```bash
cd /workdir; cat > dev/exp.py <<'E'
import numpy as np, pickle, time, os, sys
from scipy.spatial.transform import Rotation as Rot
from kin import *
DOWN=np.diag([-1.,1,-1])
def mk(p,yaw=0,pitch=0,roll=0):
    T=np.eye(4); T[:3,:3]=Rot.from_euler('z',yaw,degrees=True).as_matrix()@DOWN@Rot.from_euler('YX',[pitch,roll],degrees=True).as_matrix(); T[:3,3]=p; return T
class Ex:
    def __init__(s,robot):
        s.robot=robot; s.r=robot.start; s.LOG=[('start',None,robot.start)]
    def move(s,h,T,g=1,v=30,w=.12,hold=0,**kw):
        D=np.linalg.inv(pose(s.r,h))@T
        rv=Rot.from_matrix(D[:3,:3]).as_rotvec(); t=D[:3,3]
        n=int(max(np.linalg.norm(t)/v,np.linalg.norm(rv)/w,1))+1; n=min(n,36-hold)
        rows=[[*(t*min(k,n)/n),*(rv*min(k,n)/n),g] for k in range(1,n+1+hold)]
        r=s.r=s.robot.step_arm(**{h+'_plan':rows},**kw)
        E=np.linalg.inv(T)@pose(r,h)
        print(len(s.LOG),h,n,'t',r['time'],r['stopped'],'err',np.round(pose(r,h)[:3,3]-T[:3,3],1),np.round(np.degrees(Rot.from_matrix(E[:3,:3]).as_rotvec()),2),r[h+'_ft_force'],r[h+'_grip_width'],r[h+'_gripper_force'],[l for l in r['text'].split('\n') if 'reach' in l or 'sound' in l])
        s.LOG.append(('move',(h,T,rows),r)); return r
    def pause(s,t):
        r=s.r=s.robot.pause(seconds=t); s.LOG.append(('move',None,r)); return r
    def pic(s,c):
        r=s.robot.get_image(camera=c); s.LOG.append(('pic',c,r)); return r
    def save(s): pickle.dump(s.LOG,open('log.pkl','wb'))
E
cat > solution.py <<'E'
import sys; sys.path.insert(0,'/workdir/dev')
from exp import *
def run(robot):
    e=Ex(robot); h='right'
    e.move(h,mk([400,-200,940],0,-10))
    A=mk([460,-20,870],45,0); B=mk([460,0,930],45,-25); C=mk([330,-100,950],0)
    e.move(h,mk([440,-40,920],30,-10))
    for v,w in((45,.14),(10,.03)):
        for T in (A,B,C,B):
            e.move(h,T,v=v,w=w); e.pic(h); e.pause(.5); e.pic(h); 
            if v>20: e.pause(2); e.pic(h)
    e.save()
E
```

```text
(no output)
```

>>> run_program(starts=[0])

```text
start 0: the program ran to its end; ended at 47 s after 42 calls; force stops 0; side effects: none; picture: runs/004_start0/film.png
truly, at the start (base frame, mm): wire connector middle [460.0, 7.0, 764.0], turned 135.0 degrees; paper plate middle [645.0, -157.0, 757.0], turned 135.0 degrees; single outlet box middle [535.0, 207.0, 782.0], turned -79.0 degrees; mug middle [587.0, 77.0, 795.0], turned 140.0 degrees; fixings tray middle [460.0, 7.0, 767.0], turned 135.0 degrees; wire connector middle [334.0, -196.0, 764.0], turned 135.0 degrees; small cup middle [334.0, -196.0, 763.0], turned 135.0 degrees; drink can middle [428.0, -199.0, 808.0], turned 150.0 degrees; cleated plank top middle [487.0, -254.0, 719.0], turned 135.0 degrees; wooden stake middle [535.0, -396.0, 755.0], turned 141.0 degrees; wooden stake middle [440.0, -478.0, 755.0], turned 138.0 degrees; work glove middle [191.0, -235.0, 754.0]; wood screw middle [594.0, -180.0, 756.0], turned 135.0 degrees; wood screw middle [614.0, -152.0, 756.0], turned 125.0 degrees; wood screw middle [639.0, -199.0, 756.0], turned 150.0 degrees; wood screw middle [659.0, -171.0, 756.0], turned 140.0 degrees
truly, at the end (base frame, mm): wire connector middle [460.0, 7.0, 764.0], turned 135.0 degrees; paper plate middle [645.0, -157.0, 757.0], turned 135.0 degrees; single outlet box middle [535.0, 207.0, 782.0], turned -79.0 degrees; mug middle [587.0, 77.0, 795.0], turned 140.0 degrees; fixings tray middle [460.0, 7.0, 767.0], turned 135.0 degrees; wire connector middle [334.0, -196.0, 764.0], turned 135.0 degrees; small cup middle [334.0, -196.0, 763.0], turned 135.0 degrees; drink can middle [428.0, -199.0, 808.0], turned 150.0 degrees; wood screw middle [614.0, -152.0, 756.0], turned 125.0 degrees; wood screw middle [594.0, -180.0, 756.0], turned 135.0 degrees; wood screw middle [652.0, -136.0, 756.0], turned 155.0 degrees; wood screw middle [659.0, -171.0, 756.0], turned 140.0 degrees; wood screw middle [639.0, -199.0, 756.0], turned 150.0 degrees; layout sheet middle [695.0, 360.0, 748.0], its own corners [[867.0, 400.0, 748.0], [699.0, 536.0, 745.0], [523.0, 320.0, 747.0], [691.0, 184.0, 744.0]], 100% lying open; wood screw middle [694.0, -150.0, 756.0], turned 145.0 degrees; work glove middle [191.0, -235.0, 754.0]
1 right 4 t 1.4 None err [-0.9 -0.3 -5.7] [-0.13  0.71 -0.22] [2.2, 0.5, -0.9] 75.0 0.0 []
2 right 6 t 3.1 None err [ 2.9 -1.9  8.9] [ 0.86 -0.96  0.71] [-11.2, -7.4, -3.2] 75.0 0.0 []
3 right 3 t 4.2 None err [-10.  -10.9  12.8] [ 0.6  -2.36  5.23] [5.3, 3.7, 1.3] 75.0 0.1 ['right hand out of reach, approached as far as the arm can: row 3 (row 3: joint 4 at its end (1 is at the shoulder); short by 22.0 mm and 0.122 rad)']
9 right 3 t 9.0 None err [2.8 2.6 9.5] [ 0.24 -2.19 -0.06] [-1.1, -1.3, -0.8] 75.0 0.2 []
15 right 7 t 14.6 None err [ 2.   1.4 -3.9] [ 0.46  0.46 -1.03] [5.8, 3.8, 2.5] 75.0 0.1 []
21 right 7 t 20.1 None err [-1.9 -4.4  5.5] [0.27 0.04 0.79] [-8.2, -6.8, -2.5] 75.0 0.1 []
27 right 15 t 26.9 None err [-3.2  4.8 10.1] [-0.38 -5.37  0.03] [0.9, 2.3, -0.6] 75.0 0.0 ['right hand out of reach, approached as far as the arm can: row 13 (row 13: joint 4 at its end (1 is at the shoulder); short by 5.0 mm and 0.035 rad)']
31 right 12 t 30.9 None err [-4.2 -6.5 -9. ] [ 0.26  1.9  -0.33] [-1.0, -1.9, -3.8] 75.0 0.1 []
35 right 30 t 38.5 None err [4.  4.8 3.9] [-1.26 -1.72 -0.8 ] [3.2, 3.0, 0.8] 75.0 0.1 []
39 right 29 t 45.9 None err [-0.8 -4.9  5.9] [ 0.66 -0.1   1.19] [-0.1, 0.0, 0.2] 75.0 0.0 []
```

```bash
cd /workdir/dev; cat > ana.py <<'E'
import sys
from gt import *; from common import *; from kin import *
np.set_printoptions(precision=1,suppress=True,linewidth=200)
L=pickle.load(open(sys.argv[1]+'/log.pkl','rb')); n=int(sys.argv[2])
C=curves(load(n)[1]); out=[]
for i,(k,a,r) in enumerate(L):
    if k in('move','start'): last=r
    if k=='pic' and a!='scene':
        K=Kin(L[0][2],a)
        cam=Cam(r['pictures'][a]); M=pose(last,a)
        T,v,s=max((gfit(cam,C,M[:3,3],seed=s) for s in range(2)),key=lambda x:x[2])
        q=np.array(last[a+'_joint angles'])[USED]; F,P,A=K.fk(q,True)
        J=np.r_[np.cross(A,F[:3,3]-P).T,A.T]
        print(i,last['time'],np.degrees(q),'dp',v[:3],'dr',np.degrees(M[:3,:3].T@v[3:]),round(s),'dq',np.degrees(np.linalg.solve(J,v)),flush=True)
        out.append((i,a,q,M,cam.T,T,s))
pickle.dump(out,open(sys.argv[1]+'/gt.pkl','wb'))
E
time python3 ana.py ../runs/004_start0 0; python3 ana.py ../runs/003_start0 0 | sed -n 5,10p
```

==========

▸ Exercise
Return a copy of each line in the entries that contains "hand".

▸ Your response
3 right 3 t 4.2 None err [-10.  -10.9  12.8] [ 0.6  -2.36  5.23] [5.3, 3.7, 1.3] 75.0 0.1 ['right hand out of reach, approached as far as the arm can: row 3 (row 3: joint 4 at its end (1 is at the shoulder); short by 22.0 mm and 0.122 rad)']
27 right 15 t 26.9 None err [-3.2  4.8 10.1] [-0.38 -5.37  0.03] [0.9, 2.3, -0.6] 75.0 0.0 ['right hand out of reach, approached as far as the arm can: row 13 (row 13: joint 4 at its end (1 is at the shoulder); short by 5.0 mm and 0.035 rad)']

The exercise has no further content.